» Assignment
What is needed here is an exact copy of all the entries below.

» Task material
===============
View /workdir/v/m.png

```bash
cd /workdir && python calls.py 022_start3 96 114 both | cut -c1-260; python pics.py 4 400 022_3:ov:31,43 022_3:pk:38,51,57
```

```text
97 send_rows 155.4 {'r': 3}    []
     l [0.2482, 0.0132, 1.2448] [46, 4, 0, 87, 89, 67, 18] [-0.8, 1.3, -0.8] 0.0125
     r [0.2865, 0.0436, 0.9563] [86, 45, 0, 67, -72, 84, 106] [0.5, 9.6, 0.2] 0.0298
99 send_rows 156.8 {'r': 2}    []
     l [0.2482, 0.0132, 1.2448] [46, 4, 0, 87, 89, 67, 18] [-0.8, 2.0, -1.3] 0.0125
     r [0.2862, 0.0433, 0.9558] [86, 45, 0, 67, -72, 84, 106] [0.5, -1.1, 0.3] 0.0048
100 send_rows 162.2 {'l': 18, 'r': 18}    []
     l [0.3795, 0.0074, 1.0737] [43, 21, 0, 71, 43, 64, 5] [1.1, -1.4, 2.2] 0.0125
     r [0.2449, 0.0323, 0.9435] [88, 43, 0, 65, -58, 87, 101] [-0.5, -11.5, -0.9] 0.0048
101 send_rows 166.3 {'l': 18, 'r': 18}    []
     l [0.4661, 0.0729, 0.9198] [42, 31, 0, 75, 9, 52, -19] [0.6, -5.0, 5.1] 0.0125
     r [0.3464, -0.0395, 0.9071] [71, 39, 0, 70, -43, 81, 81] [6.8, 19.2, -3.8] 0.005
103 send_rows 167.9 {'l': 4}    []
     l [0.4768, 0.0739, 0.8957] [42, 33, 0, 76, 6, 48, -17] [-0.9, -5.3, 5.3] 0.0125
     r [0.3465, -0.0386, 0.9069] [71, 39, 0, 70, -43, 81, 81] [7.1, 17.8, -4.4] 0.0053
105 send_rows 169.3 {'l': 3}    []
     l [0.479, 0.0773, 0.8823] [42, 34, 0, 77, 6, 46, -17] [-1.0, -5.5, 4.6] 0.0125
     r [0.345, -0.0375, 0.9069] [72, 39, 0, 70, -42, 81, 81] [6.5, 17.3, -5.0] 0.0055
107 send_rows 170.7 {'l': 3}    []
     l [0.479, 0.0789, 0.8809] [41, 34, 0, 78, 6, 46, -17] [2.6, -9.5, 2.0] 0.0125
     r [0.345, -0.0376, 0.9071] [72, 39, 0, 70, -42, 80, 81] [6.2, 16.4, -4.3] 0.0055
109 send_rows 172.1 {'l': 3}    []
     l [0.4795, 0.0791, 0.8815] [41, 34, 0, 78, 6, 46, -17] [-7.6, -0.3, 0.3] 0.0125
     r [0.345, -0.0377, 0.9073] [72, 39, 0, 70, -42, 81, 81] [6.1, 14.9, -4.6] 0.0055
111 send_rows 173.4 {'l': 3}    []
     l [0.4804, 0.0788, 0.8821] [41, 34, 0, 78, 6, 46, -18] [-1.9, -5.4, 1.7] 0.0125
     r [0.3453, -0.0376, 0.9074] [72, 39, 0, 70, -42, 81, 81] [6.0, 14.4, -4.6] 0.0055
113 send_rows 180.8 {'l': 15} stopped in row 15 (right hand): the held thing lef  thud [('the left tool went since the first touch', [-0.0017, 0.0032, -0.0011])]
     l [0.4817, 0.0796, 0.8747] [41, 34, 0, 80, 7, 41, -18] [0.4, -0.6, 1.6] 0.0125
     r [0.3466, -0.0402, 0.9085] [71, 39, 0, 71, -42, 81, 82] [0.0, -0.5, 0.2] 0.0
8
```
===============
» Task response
View /workdir/v/m.png

```bash
cd /workdir && python calls.py 022_start3 96 114 both | cut -c1-260; python pics.py 4 400 022_3:ov:31,43 022_3:pk:38,51,57
```

```text
97 send_rows 155.4 {'r': 3}    []
     l [0.2482, 0.0132, 1.2448] [46, 4, 0, 87, 89, 67, 18] [-0.8, 1.3, -0.8] 0.0125
     r [0.2865, 0.0436, 0.9563] [86, 45, 0, 67, -72, 84, 106] [0.5, 9.6, 0.2] 0.0298
99 send_rows 156.8 {'r': 2}    []
     l [0.2482, 0.0132, 1.2448] [46, 4, 0, 87, 89, 67, 18] [-0.8, 2.0, -1.3] 0.0125
     r [0.2862, 0.0433, 0.9558] [86, 45, 0, 67, -72, 84, 106] [0.5, -1.1, 0.3] 0.0048
100 send_rows 162.2 {'l': 18, 'r': 18}    []
     l [0.3795, 0.0074, 1.0737] [43, 21, 0, 71, 43, 64, 5] [1.1, -1.4, 2.2] 0.0125
     r [0.2449, 0.0323, 0.9435] [88, 43, 0, 65, -58, 87, 101] [-0.5, -11.5, -0.9] 0.0048
101 send_rows 166.3 {'l': 18, 'r': 18}    []
     l [0.4661, 0.0729, 0.9198] [42, 31, 0, 75, 9, 52, -19] [0.6, -5.0, 5.1] 0.0125
     r [0.3464, -0.0395, 0.9071] [71, 39, 0, 70, -43, 81, 81] [6.8, 19.2, -3.8] 0.005
103 send_rows 167.9 {'l': 4}    []
     l [0.4768, 0.0739, 0.8957] [42, 33, 0, 76, 6, 48, -17] [-0.9, -5.3, 5.3] 0.0125
     r [0.3465, -0.0386, 0.9069] [71, 39, 0, 70, -43, 81, 81] [7.1, 17.8, -4.4] 0.0053
105 send_rows 169.3 {'l': 3}    []
     l [0.479, 0.0773, 0.8823] [42, 34, 0, 77, 6, 46, -17] [-1.0, -5.5, 4.6] 0.0125
     r [0.345, -0.0375, 0.9069] [72, 39, 0, 70, -42, 81, 81] [6.5, 17.3, -5.0] 0.0055
107 send_rows 170.7 {'l': 3}    []
     l [0.479, 0.0789, 0.8809] [41, 34, 0, 78, 6, 46, -17] [2.6, -9.5, 2.0] 0.0125
     r [0.345, -0.0376, 0.9071] [72, 39, 0, 70, -42, 80, 81] [6.2, 16.4, -4.3] 0.0055
109 send_rows 172.1 {'l': 3}    []
     l [0.4795, 0.0791, 0.8815] [41, 34, 0, 78, 6, 46, -17] [-7.6, -0.3, 0.3] 0.0125
     r [0.345, -0.0377, 0.9073] [72, 39, 0, 70, -42, 81, 81] [6.1, 14.9, -4.6] 0.0055
111 send_rows 173.4 {'l': 3}    []
     l [0.4804, 0.0788, 0.8821] [41, 34, 0, 78, 6, 46, -18] [-1.9, -5.4, 1.7] 0.0125
     r [0.3453, -0.0376, 0.9074] [72, 39, 0, 70, -42, 81, 81] [6.0, 14.4, -4.6] 0.0055
113 send_rows 180.8 {'l': 15} stopped in row 15 (right hand): the held thing lef  thud [('the left tool went since the first touch', [-0.0017, 0.0032, -0.0011])]
     l [0.4817, 0.0796, 0.8747] [41, 34, 0, 80, 7, 41, -18] [0.4, -0.6, 1.6] 0.0125
     r [0.3466, -0.0402, 0.9085] [71, 39, 0, 71, -42, 81, 82] [0.0, -0.5, 0.2] 0.0
8
```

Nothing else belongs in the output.